You're going to be live most of the time you are beat, and chop pretty often with like 75. And it is live low stakes. While guys looking at strat or talking about it at the table can be a valuable tell, some are still making terrible plays. In game, I'd very likely call but not love it at all.
Somewhat deeper, I think you might just have to fold. Maybe V is supposed to sometimes bluff 77 or 88 here in theory. Idk. Would be an insane play, rarely seen IRL.
I dig the cheekiness of raising 65s UTG, but doing it when you're only 60BB deep is no bueno.
I dig the cheekiness of raising 65s UTG, but doing it when you're only 60BB deep is no bueno.
This question may annoy some people. It is a serious one which may affect later decision making. Is the Hero 150BB deep since this is a 1/2 game, or is Hero 60BB deep since the 5 straddle on?
does it matter?
60bb, and it does matter, at least I think so.
Agreed. It's just another blind. Though it does make me wonder why so many players like making their 200 bb game, an 80 bb game. Though if they're not experienced or comfy at deeper-stacked, that makes sense.
Where it may change things is that a lot of players feel more comfortable limping straddles than limping bbs. So pots then aren't as big as you'd expect, e.g., six-way at 60 bb. They're missing a geometric step and SPR is greater.
They aren't thinking about it in terms of bb -- they are usually just gambling trying to make bigger pots in hopes they hit something -- at least that's the mentality of the guys I play with who straddle regularly.
They straddle $10/$15, the entire loose/passive table calls, they raise/shove a good hand or limp along with ATC and pray 😉
Grunch:
PRE - I think I may be one of the most LAG players here, and even I'm not opening 65s to 7.5bb from UTG. The fact that you got not one but two callers, both OOP, makes me think this is a fantastic game.
FLOP - I'm not certain, but I think if we bet on these low-paired boards, we're supposed to go big, to target all their middling over-pairs to the board.
I don't know how big you can go, but since you went just over 1/2 pot vs two opponents, when we might otherwise just bet 1/3 pot, it seems okay.
TURN - the ace is so good for us as the PFR, I think we're supposed to size down, to 1/2 pot, so your bet size seems correct. When V check-jams, it seems like a pretty trivial call. He could have A2, or some sort of combo draw, or occasionally worse trips.
If he has 22, 43, A5, or 52, or better trips, there's not much you can do about it. We're only drawing dead vs A5.
I'd think 43s would at least consider check-raising flop when BB calls. For that matter, I'd think A5 and 52 x/r flop at some frequency, and A5s can 3B pre at some frequency. 52 and 43 are often folded pre.

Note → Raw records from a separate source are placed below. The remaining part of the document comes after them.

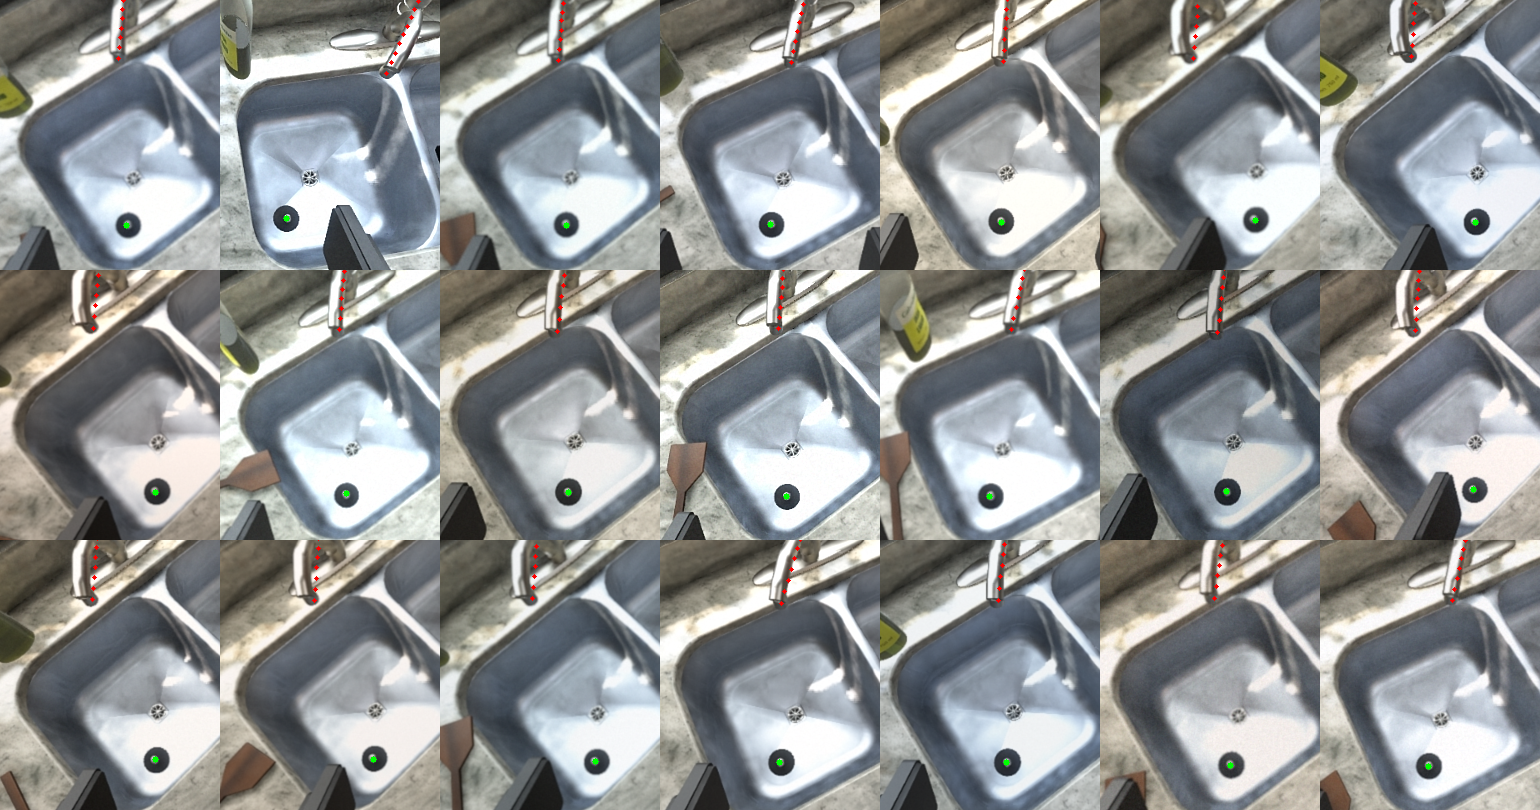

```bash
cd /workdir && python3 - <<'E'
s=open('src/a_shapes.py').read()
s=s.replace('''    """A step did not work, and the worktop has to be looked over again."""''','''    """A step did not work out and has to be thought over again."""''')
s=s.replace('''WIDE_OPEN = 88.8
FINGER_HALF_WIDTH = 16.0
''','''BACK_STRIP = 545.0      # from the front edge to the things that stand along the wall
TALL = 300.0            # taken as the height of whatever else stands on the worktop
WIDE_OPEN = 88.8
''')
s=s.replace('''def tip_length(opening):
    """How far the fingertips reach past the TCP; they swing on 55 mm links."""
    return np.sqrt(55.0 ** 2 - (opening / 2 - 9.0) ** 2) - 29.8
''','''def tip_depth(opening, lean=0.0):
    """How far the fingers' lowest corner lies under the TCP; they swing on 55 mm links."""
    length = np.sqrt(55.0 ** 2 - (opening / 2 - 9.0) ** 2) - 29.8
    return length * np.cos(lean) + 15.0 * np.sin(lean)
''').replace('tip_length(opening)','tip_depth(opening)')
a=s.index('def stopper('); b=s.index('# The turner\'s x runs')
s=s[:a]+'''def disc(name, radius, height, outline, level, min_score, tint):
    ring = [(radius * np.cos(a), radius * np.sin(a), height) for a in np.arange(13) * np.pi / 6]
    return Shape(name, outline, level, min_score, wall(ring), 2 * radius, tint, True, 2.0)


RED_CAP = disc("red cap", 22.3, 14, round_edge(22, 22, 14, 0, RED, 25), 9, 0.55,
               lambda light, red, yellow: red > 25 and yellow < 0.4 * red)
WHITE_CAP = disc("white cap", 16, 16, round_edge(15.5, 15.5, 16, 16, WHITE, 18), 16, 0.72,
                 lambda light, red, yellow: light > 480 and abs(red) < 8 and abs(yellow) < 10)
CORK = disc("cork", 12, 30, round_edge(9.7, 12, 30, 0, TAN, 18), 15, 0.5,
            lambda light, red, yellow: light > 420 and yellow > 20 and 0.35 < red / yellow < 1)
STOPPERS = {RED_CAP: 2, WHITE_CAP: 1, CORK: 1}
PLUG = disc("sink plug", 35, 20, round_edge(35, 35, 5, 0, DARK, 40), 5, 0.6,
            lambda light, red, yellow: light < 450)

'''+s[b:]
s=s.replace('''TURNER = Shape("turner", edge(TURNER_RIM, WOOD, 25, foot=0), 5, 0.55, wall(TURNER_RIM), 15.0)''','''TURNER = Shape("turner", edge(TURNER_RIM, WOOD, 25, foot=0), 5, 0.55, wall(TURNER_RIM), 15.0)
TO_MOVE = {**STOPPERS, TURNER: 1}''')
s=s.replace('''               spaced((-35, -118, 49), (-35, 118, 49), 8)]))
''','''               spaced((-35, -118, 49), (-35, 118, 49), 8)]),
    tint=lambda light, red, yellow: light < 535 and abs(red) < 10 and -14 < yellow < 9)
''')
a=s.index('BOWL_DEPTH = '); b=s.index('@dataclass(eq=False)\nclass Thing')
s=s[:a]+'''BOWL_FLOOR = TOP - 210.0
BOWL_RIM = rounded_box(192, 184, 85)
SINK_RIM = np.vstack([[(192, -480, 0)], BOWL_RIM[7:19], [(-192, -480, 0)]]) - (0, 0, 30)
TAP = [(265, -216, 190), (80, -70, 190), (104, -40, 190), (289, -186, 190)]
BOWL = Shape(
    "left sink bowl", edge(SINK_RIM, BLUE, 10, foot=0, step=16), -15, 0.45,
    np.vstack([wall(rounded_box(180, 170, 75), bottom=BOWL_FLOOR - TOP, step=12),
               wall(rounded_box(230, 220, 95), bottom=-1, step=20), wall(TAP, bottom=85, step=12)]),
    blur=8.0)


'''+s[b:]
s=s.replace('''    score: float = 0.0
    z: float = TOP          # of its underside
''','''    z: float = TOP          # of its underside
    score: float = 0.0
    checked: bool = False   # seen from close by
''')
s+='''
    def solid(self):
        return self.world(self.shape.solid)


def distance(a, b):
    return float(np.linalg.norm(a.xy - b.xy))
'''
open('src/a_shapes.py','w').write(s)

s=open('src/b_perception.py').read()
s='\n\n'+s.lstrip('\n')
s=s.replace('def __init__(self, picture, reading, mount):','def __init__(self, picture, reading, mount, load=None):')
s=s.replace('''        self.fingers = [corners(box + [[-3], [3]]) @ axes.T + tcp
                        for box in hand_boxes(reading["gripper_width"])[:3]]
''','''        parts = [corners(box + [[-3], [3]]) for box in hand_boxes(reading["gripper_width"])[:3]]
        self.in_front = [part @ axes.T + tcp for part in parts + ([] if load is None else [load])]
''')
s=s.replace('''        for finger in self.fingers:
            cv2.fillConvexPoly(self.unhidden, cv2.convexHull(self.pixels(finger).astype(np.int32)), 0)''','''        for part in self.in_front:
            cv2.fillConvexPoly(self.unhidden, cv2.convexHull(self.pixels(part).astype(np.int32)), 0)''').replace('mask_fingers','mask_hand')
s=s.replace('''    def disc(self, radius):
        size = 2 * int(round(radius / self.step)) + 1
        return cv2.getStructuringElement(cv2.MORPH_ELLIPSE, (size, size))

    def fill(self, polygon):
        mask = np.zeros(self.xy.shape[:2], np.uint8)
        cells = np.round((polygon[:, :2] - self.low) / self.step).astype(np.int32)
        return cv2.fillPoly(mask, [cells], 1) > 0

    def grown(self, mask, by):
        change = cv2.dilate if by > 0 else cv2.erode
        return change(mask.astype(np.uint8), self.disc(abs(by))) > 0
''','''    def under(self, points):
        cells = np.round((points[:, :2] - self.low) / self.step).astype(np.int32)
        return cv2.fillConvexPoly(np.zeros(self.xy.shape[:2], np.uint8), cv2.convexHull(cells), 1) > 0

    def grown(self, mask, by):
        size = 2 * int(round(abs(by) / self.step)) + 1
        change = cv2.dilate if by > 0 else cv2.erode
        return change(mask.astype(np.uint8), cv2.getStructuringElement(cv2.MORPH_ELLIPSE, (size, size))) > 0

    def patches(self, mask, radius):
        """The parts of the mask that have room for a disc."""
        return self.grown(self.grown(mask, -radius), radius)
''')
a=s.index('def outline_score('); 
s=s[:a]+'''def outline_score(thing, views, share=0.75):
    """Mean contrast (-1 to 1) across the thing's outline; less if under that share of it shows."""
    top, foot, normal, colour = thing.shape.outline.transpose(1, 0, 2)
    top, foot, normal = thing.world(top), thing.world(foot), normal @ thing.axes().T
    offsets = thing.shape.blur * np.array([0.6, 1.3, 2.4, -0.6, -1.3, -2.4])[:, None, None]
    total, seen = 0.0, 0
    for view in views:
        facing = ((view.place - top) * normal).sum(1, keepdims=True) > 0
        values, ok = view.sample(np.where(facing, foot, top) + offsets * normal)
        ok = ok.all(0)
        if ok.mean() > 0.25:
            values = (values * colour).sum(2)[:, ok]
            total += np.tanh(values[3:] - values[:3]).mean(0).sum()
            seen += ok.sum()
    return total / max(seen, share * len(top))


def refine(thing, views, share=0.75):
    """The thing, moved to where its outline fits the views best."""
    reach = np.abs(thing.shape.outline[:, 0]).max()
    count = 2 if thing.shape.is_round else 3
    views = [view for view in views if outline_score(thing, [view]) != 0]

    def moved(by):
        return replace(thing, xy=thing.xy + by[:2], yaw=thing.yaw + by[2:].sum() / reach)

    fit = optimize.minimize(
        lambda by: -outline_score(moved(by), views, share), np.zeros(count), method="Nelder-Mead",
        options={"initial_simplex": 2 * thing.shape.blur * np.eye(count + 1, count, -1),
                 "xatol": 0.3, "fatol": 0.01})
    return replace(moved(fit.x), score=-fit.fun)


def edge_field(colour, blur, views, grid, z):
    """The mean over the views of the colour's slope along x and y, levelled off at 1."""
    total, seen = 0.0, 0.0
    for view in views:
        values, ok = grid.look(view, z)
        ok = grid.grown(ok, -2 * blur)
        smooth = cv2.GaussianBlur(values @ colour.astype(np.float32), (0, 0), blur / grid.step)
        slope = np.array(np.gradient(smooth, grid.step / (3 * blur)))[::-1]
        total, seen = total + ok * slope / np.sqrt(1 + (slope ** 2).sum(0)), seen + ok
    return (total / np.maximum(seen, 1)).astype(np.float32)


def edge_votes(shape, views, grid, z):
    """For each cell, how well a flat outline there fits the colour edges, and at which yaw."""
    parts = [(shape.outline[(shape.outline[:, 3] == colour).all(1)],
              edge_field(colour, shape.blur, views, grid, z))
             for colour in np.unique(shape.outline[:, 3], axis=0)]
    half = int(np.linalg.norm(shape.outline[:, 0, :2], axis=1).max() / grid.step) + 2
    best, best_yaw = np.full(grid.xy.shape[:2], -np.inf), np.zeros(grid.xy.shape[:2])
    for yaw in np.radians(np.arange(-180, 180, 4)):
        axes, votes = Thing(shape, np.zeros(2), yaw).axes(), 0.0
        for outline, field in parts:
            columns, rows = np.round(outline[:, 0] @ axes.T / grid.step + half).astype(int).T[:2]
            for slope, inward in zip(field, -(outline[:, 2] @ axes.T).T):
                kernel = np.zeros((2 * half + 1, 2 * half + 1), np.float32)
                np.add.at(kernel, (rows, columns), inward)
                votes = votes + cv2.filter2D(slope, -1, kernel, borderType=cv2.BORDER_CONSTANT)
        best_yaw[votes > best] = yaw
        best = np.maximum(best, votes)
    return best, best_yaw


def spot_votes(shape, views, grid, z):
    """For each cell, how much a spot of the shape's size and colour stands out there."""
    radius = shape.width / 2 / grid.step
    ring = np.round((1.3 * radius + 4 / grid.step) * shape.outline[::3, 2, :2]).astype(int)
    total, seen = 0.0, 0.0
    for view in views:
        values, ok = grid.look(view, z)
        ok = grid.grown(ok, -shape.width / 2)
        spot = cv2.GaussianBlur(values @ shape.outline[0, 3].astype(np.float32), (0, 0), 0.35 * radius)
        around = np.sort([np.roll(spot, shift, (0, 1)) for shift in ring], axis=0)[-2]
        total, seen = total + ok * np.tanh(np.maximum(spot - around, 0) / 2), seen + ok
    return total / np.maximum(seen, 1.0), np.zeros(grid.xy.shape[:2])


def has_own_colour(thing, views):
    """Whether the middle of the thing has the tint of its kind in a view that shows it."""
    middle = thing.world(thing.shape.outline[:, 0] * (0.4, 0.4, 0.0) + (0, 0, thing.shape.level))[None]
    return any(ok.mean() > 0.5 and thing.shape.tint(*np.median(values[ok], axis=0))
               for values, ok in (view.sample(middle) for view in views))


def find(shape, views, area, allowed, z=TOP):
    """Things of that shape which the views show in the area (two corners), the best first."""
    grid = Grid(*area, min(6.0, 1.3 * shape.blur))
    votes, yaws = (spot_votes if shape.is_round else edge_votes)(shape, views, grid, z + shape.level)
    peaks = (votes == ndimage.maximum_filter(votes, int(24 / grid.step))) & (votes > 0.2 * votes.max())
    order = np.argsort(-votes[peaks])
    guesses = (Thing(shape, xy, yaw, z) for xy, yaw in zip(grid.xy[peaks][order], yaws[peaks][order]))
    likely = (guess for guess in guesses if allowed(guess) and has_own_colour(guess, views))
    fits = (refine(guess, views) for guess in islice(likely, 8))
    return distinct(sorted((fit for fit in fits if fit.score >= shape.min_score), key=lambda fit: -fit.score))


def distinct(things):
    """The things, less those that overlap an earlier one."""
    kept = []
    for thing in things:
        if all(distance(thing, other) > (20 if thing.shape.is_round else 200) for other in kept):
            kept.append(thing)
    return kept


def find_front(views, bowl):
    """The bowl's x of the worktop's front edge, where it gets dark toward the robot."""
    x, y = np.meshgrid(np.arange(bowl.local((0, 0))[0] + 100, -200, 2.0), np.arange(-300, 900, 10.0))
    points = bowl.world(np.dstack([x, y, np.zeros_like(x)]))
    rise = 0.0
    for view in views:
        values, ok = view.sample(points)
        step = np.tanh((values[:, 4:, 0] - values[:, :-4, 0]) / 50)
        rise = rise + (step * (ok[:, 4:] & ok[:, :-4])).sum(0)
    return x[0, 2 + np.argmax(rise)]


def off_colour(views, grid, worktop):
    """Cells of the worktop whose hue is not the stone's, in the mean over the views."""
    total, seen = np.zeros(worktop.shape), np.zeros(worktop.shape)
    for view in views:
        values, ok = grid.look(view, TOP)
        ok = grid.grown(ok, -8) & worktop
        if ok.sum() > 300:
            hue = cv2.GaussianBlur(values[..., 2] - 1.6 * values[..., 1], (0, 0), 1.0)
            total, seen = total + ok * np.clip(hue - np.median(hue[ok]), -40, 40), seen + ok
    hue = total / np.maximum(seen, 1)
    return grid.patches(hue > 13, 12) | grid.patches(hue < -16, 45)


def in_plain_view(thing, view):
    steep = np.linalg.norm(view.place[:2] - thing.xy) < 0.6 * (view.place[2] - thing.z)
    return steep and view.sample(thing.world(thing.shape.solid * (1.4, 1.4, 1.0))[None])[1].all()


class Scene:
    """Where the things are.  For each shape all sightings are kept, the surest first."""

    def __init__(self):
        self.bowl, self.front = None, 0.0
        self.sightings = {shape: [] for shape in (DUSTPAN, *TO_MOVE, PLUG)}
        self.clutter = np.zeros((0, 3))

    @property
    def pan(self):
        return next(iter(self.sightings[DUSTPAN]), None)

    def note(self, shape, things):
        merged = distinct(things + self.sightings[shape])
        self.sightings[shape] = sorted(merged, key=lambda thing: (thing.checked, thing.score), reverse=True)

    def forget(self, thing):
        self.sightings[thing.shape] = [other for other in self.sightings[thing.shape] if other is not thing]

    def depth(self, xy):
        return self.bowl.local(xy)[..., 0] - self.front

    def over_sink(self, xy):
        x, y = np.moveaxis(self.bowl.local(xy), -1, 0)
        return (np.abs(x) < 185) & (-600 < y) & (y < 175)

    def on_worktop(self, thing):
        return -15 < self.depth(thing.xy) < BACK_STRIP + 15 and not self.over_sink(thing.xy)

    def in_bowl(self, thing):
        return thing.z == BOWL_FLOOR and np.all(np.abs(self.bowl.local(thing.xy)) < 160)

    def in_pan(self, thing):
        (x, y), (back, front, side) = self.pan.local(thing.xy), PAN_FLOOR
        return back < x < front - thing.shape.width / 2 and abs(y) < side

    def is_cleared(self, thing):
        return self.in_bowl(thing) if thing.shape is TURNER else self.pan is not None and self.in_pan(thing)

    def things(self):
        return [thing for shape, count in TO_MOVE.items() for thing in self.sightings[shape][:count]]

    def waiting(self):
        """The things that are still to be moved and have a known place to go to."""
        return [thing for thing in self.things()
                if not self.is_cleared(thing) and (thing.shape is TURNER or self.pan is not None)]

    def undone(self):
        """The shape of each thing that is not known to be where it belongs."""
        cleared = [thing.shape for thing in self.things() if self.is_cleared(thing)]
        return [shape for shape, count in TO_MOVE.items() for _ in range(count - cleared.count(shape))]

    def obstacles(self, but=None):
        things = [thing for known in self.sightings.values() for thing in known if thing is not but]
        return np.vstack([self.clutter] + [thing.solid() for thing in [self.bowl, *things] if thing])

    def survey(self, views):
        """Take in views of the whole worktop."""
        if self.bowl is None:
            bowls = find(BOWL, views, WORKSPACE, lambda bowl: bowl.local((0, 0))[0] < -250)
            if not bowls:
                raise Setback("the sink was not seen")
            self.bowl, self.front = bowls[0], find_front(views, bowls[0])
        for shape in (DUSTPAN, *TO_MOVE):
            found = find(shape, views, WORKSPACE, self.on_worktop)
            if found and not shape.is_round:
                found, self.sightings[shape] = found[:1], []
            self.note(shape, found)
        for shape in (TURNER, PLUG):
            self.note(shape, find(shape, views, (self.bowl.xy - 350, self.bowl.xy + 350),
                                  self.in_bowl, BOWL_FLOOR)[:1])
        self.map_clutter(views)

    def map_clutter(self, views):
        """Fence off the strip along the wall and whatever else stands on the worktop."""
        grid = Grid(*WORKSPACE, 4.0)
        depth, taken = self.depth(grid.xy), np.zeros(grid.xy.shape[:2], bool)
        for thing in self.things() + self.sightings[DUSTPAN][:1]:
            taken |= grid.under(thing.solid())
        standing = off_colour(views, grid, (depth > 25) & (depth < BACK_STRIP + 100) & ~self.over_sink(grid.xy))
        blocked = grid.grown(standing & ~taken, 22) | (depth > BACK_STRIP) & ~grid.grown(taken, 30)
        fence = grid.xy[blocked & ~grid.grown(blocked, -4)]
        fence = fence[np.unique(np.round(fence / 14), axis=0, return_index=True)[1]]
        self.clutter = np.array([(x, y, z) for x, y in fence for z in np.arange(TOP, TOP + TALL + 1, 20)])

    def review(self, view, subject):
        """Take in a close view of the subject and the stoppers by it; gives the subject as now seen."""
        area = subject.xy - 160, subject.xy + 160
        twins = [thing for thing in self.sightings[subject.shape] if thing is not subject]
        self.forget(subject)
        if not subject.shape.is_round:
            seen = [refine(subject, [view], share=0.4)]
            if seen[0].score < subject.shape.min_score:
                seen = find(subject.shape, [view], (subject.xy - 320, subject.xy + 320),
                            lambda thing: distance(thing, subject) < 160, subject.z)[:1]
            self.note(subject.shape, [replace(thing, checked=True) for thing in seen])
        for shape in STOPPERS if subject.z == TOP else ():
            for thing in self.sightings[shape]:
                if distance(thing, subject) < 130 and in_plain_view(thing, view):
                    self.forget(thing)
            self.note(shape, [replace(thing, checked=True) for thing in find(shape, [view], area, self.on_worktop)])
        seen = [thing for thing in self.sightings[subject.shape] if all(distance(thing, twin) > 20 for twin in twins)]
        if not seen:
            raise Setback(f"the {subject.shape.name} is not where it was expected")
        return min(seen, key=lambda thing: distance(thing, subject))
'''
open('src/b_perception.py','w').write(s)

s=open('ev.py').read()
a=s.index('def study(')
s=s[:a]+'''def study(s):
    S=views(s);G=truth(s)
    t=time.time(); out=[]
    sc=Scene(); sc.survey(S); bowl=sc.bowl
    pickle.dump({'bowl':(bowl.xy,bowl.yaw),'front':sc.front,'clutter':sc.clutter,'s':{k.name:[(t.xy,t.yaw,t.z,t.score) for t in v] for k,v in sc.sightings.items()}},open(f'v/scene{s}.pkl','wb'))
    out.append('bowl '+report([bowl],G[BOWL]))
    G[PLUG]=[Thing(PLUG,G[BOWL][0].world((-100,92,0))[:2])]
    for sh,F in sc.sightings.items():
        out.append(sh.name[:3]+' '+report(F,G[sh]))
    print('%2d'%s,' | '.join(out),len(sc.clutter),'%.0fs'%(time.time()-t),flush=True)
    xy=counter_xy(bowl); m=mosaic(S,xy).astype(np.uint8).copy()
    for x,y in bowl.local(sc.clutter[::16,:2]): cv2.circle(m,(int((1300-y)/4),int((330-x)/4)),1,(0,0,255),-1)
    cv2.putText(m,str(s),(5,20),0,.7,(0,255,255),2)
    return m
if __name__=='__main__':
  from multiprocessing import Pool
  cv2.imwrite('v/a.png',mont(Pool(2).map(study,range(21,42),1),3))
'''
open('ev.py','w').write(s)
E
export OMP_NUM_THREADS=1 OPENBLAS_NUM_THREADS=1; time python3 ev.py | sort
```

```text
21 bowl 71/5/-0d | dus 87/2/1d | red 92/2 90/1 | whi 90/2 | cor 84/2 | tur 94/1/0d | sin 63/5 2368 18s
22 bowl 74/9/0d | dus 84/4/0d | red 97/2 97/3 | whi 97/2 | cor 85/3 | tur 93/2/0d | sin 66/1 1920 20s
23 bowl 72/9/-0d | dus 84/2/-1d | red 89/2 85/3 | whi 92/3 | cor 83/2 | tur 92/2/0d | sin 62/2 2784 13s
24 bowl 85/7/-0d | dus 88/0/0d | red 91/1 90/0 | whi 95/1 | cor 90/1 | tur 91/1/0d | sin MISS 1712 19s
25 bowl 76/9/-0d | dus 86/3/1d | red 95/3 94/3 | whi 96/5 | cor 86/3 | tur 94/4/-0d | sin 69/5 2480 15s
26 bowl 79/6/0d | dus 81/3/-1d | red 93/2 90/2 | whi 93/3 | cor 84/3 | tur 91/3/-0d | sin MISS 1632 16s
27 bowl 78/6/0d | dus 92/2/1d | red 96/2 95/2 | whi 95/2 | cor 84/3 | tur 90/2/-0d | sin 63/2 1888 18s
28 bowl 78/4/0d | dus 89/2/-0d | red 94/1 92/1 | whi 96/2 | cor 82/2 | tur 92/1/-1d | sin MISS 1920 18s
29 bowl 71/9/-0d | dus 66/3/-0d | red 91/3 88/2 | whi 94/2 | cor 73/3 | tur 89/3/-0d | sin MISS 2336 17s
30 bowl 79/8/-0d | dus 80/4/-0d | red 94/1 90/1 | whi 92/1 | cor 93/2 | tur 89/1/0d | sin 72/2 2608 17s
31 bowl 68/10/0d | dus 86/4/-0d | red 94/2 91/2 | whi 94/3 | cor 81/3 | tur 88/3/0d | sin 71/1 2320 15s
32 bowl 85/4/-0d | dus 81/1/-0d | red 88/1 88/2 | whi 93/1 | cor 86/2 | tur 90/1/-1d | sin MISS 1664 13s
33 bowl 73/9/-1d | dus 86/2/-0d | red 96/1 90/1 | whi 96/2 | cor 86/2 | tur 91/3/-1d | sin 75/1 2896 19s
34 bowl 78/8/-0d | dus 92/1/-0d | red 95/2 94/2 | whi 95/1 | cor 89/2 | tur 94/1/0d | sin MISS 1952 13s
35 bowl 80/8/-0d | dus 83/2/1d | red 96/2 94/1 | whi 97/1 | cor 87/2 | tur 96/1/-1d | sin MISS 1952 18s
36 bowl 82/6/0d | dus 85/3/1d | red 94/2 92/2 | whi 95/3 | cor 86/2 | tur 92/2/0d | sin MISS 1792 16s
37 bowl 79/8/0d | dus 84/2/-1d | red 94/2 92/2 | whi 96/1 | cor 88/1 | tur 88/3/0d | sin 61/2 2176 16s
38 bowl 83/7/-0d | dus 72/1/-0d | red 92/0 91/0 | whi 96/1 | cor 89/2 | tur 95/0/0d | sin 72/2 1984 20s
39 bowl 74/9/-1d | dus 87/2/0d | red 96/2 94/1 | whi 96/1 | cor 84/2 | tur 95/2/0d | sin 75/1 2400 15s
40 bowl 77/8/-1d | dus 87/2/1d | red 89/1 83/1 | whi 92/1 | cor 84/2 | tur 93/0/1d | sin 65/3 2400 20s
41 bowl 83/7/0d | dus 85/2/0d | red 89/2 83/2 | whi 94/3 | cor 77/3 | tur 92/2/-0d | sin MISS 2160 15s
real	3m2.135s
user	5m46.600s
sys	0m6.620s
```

There just aren't that many combos of better hands he can have here, when we know where 3/4 of the 5's are.
He could be making this play because he thinks you're a fish who c-bets the flop too much with hands like AK. So he flats the flop with 54, or 53, or A2, and now thinks he's trapped you and your AK, and you can't get away.
Or maybe he has 66-99 that he's turning into a bluff, because he thinks you'd bet the turn larger with AX, or he just thinks he can make you fold AX by repping a slow-played monster, because he's in the straddle and can have any two cards.
Maybe he just has a flush draw or some AX combo that sort of blocks your trips, like A6 or A4 (blocking 65 and 54), and he thinks he's being clever. A4 has the ISSD as back-up equity.
When we raise pre, c-bet relatively big on the flop, and then relatively small on the turn, we're inducing opponents to raise, because our line looks weak / bluffy. It looks like we had an over-pair to the board that hates seeing the ace, but doesn't want to check-back turn because we're scared of looking scared.
If I was V, I'd be very tempted to pounce on this weak-looking turn bet, simply because most low stakes players who c-bet the flop with AK/AQ are going to size up when they hit TP on the turn, but get scared with PP's below the ace.
I shrug call. Never, ever, ever folding here.